This is indeed a magnificent inheritance. But can you see if the angels' Prime Directive, their Objective Number One is to serve those who will inherit the salvation Jesus won for them, this leaves a question hanging? What about the safety, security, happiness in this life of those who will inherit salvation? This isn't a self-answering question, is it?

Joseph's path to inherit salvation took him into a well, into slavery, into prison, and finally out. David's path took him on to a battlefield where a Goliath waited; it winded through first the friendship of a king and then the hatred of a mad king.
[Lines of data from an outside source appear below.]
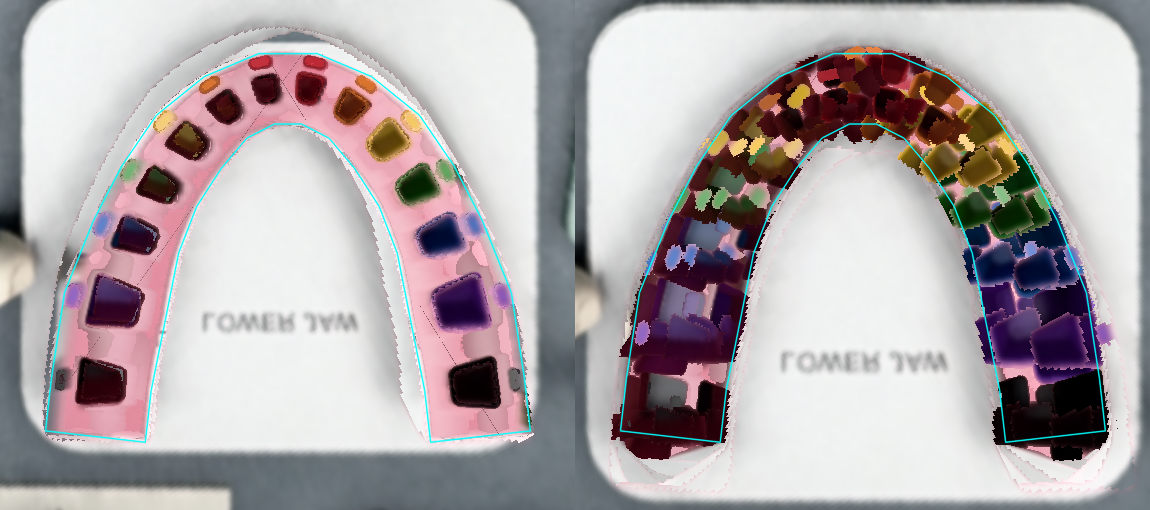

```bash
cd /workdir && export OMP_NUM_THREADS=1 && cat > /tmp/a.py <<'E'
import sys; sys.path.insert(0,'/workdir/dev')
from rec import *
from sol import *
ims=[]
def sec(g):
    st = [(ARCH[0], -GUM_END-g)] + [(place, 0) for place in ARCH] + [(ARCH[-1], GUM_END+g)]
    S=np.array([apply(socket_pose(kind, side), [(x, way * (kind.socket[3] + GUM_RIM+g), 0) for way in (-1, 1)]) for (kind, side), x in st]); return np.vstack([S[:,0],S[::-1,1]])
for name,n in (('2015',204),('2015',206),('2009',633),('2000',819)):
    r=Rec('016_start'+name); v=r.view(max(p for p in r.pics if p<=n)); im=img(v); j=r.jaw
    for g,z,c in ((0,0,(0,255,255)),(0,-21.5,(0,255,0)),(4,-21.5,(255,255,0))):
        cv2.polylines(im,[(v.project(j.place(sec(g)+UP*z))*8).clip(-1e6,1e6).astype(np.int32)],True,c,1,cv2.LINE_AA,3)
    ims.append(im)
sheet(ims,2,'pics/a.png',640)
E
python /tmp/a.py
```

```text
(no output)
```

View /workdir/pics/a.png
He lost a wife and 2 sons along the way. Don't even get me started on Job's grueling, cruel path to the inheritance of his Lord. For that matter, better not look at Peter's or Paul's paths either. No rose gardens there, but lots and lots of thorns.

Your guardian angel and the 10,000 angels held in reserve are doing one thing. They are keeping you on the path that leads to your eternal salvation. I don't know what that path is. The angels, who don't know the future, don't either. They only know when the Lord says "go; act" they do; and when He says, "Fold your wings; don't act." They don't. Here is an awful in both the modern and the Elizabethan sense lot of room for pain, sadness, heartache. As the path to a child's earthly health leads through the dentist's chair, the doctor's needle, and the plate of peas, none of which they can understand or appreciate, so the path to the inheritance of our salvation winds through hospitals, cancer, chemo, surgery, funeral homes, and graves. You and I are no more be able to get our heads around these things then a child can the dentist, the doctor, the peas.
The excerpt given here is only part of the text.